Concert Reservation Service
2024-10-05 — 2024-11-30
Concert seat reservation service resolving concurrency across seat locking, payments, and point charging under 10K concurrent requests — hybrid locking strategy (optimistic + Redisson distributed lock), 15x TPS improvement via Redis caching, Kafka event-driven architecture, K6 load test-driven optimization
System Architecture
Problem Solving
Risk of double-booking under 10K concurrent seat reservation requests
Compared pessimistic, optimistic, and distributed locks via K6; selected @Version optimistic lock optimal for single-row contention
50% reservation latency improvement (1,678ms → 835ms), zero double-bookings
Balance integrity corruption under concurrent point charging and payments
Analyzed infinite retry risk of optimistic lock; applied Redisson distributed lock (userWalletLock:{userId}) for per-user serialization
100% balance consistency under concurrent charge/payment scenarios
Concert/seat query TPS only 100, causing DB bottleneck at reservation open
Implemented layered caching strategy combining Redis cache with DB index optimization
TPS 100 → 1,500 (15x improvement), 94% DB query reduction
Payment/notification tightly coupled via synchronous calls after reservation
Kafka Transactional Outbox: outbox_event inserted within TX, scheduler publishes asynchronously
Eliminated coupling, prevented message loss, enabled independent scaling
Project Description
A project that resolved concurrency issues in high-traffic environments using multiple locking strategies (pessimistic, optimistic, and Redis distributed locks), selecting the optimal approach per scenario.
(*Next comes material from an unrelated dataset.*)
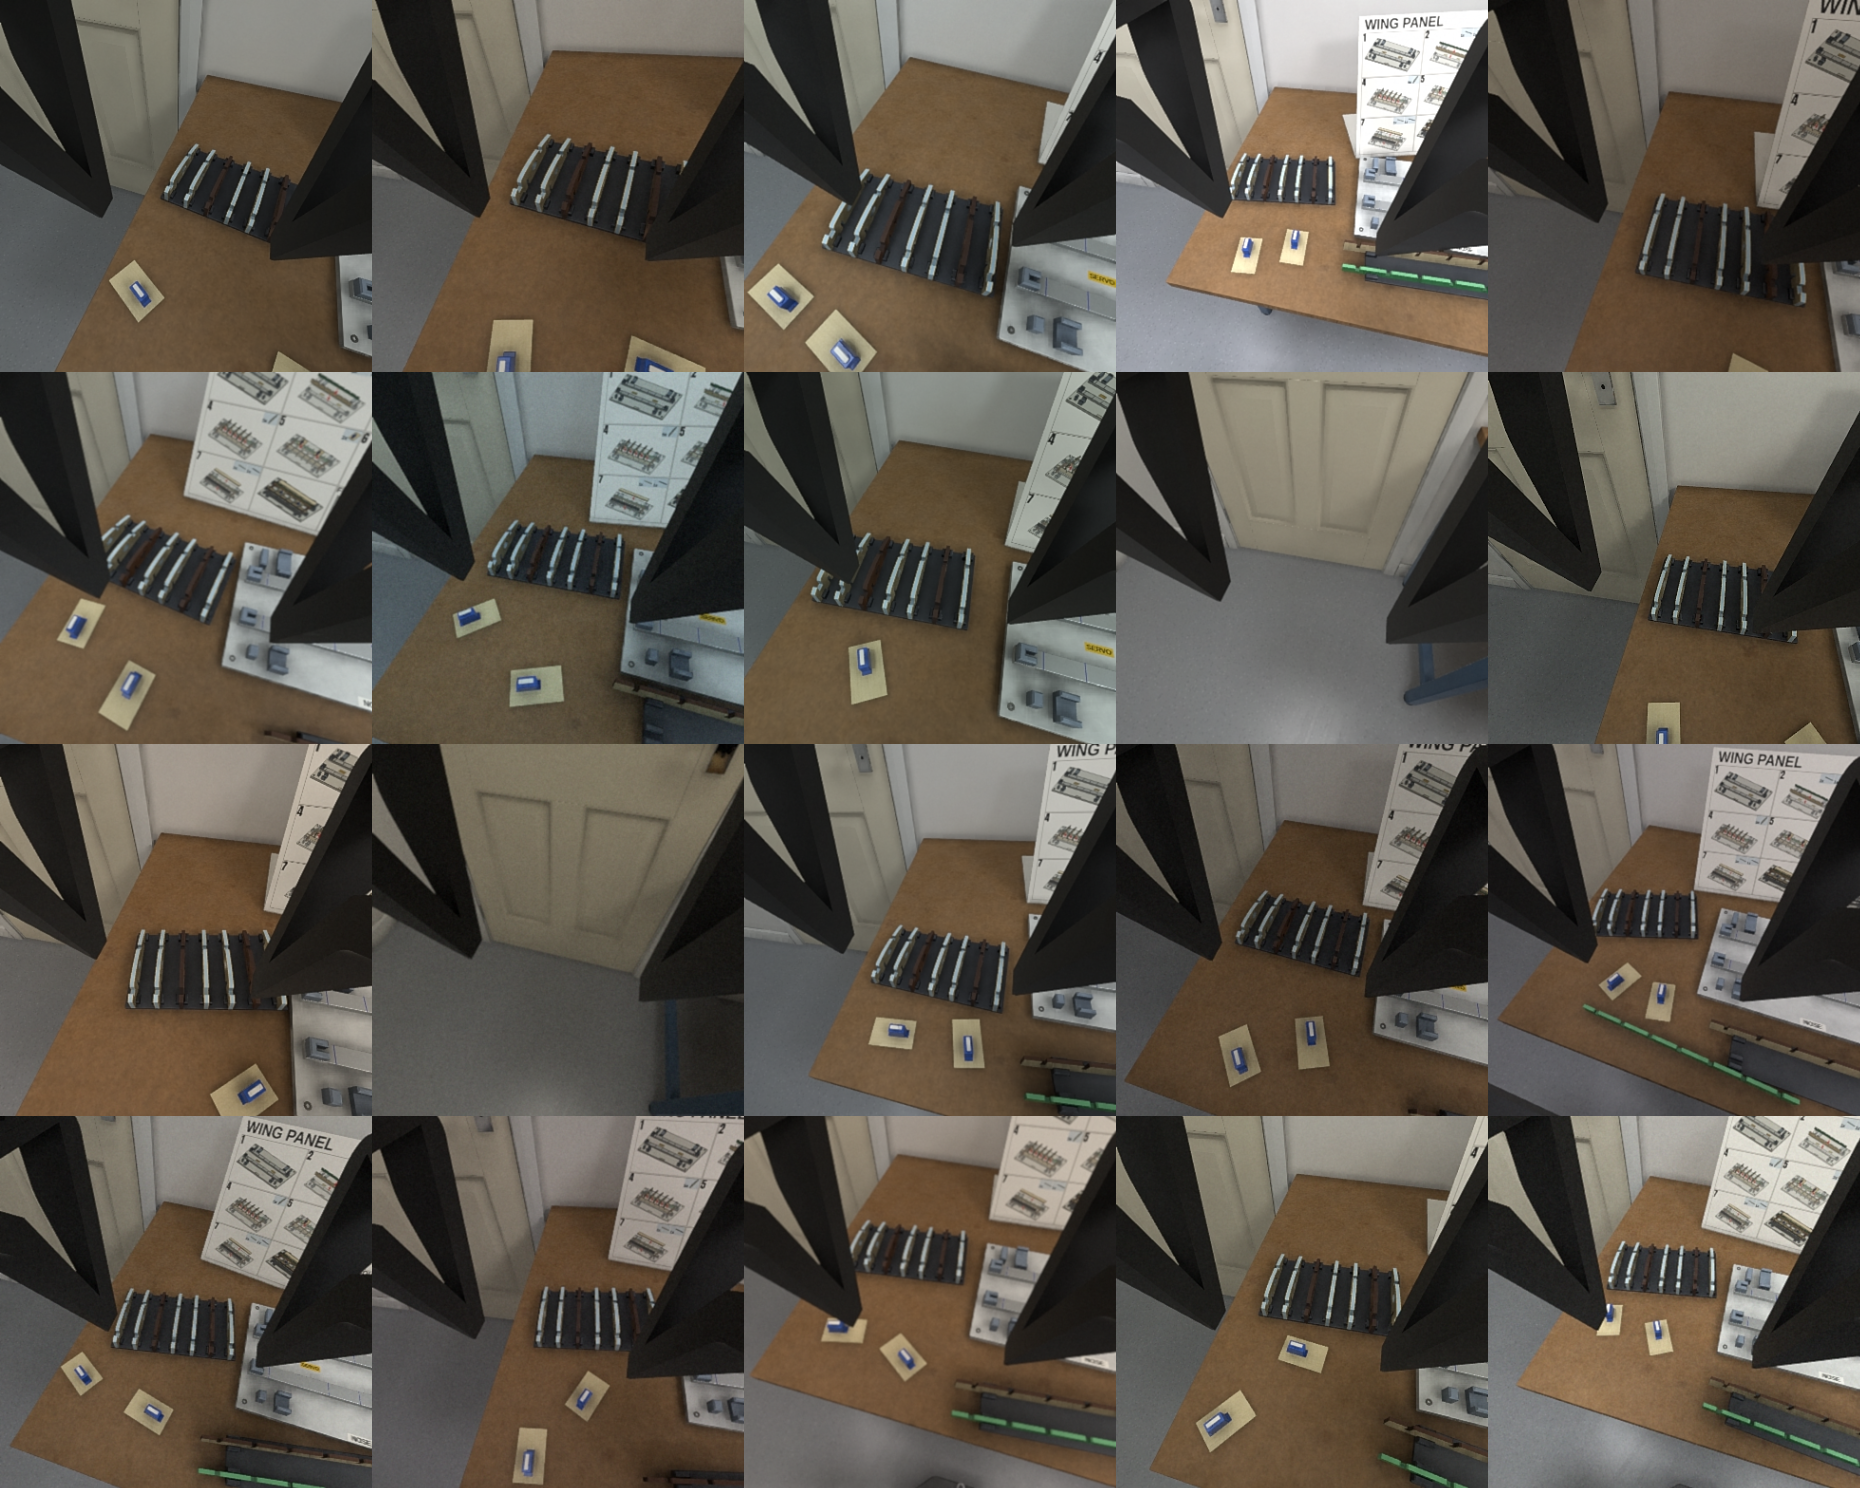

Designed a hybrid strategy applying optimistic locks for seat reservation and Redisson-based distributed locks for point charging and payments. Optimized read performance through Redis caching and DB indexing, and reduced system coupling with Kafka-based event-driven architecture. Experienced the full cycle of identifying and resolving performance bottlenecks through K6 load testing.
Highlights
- 50% seat reservation response time improvement with optimistic locking (10K concurrent)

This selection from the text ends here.